"Avec l’accord emploi, un chef d’entreprise aura moins peur de lancer des projets", selon Etienne Bernard

Anne-Sophie Bellaiche ,

Publié le

Le président du comité TPE-PME-ETI du MEDEF explique à l’Usine Nouvelle sa lecture de l’accord emploi négocié le 11 janvier. Pour Etienne Bernard, par ailleurs PDG de Bernard Controls (une PME internationale dans l’électrotechnique), ce texte va participer à réduire la crainte d’embaucher. Après la création de l’impôt Compétitivité emploi, il marque une nouvelle direction prise par la France qui va donner aux chefs d’entreprises l’envie d’avancer.

Avec l’accord emploi, un chef d’entreprise aura moins peur de lancer des projets, selon Etienne Bernard © DR

L'Usine Nouvelle - Quelle est votre lecture de l’accord emploi négocié par les partenaires sociaux le 11 janvier ?

Etienne Bernard - C’est un accord susceptible de changer  la donne. Il va participer notamment à effacer la crainte d’embaucher. Les accords de maintien dans l’emploi qui ont permis à mes collègues allemands de passer la dernière crise sont sécurisés. Le recours au chômage partiel sera simplifié. Enfin le plus révolutionnaire de l’accord se trouve dans l’article 20 sur les plans de sauvegarde de l’emploi et les licenciements économiques. Ce sont des dispositions que nous appelons de nos vœux depuis des années. Nous devions faire face à une gestion extrêmement complexe de ces licenciements avec des complications et des incertitudes considérables sur les entreprises. Aujourd’hui, un chef d’entreprise pourra lancer des projets et embaucher sans se dire si ça tourne mal, je vais mettre l’entreprise au tapis.

Certains pensent que c’est un accord plutôt adapté aux problématiques des grandes entreprises, qu’en pensez-vous ?

Il concerne toutes les entreprises. Les trois éléments que je vous ai donnés concernent pleinement les PME. Un délai de recours sur les licenciements qui passe de 5 ans à un an, cela parle à tout le monde. C’est l’un des éléments fort de déjudiciarisation présents dans l’accord qui peuvent faire reculer la peur de l’embauche dans les TPE-PME, avec l’introduction de mécanismes qui facilitent la conciliation, introduisent des barèmes de dommages et intérêts à cette étape et réduisent l’incertitude juridique. J’ajouterais enfin le fait de pouvoir mettre dans les critères de licenciements la notion de compétence professionnelle. C’est très important pour les petites entreprises qui n’ont pas énormément de monde à licencier. Il peut arriver que le dernier arrivé ait une compétence vitale pour le développement ou le repositionnement de l’entreprise. Que l’employeur puisse choisir les salariés qu’il garde est très novateur.  Dans cet accord, il n’y a guère que les dispositions sur la mobilité interne qui concernent plutôt les grandes entreprises qui sont multi-sites.
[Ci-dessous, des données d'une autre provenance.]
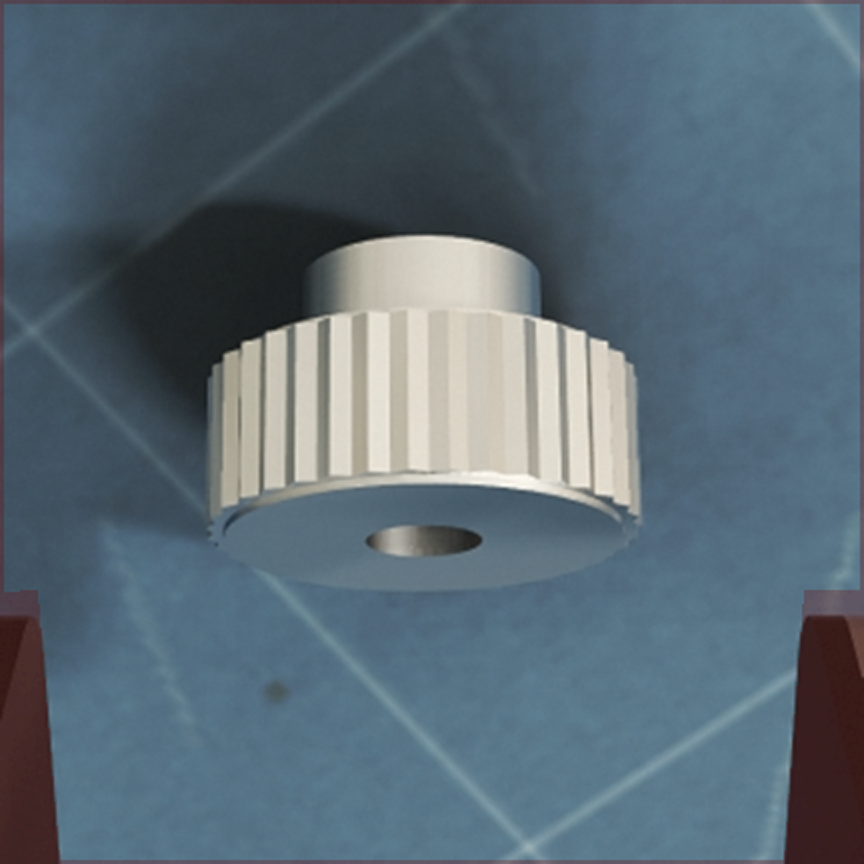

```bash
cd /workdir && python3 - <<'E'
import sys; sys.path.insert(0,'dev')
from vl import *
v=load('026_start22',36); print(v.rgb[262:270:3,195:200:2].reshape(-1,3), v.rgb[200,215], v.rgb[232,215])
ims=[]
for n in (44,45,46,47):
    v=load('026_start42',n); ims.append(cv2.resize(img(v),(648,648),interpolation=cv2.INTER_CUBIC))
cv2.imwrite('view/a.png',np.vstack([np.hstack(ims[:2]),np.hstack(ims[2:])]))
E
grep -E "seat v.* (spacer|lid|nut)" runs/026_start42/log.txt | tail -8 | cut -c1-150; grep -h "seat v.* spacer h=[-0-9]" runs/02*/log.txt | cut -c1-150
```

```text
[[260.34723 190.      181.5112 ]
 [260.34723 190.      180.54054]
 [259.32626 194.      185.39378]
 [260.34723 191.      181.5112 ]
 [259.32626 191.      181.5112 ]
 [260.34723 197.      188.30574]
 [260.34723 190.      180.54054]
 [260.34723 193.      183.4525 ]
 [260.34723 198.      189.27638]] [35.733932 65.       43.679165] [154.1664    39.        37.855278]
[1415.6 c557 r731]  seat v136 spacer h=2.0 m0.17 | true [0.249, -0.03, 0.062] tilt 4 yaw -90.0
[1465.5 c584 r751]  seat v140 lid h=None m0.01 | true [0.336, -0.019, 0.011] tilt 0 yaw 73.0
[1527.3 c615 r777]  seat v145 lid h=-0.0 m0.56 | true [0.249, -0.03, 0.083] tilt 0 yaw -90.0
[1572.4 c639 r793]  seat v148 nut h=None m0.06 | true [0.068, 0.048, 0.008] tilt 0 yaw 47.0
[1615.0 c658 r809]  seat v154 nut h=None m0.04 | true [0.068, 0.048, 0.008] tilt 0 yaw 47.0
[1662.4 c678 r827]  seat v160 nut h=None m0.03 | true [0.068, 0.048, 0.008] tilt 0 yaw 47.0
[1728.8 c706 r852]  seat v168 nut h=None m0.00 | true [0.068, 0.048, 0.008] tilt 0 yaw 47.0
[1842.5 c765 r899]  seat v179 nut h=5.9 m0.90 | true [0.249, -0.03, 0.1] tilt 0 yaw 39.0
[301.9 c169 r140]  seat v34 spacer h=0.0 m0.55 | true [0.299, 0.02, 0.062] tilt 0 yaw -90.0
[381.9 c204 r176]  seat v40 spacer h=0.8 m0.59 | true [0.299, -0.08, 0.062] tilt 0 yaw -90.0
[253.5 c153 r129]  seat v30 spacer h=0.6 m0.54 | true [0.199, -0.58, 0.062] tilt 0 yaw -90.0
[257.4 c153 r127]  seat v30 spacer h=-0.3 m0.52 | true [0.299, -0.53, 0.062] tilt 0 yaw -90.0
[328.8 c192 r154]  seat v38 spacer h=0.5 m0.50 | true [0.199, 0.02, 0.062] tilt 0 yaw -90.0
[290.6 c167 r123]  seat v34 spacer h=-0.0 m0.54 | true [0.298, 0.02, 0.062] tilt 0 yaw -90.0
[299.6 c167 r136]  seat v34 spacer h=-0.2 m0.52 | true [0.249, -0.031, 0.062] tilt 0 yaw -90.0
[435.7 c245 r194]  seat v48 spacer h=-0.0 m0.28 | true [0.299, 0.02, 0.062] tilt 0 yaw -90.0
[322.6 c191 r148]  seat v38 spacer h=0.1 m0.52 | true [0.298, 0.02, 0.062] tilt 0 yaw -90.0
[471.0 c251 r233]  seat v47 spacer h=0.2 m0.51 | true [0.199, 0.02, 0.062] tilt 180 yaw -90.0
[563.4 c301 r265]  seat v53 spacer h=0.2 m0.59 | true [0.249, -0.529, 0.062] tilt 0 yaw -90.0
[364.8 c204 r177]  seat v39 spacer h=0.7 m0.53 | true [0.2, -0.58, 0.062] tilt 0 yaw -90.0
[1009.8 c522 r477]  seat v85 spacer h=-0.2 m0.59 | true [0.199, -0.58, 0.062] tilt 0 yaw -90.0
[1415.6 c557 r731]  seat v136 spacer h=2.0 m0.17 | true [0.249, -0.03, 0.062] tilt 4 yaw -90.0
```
Deux syndicats importants n’ont pas signé l’accord, n’y-a-t-il pas eu un déficit sur le volet sécurité des salariés qui aurait pu les rassurer et les amener au compromis ?

En réalité, il semble que la CGT n’aurait signé aucun texte qui comporte ces dispositions sur l’assouplissement du licenciement ou des PSE, que je considère comme des avancées. Je préfère voir le dialogue qui s’est instauré dans mon entreprise. Ce matin à l’atelier, j’ai discuté avec l’un de mes délégués du personnel. Il m’a lui-même dit qu’il considérait indispensable le fait de pouvoir passer des accords de type Maintien dans l’emploi pour revoir temporairement les conditions de rémunération si c’est pour préserver l’entreprise. Il est dommage que FO n’ait pas signé mais leur problème semble plus être celui de la défense des emplois publics que de ceux du privé. En réalité, il y a aussi d’importantes avancées pour les salariés comme le partage de l’information économiques, qui existaient déjà partiellement dans de nombreuses entreprises, ou la généralisation de la complémentaire santé.

Quel va être l’impact concret de cet accord ?

Peu de personnes, même parmi les chefs d’entreprises ont encore lu l’accord et ils n’ont pas eu le temps de se pencher sur les détails d’un texte très complet. Il va falloir l’expliquer et montrer qu’il comporte des éléments très concrets qui les concernent. Mais après le Crédit impôt compétitivité, cet accord renforce le sentiment que la France opère un changement de direction. Cela va donner aux chefs d’entreprises l’envie d’avancer. C’est un cercle vertueux qui se met en place pour peu que l’on ne fasse pas des procès d’intention au patronat et qu’on joue de part et d’autre la carte de la confiance.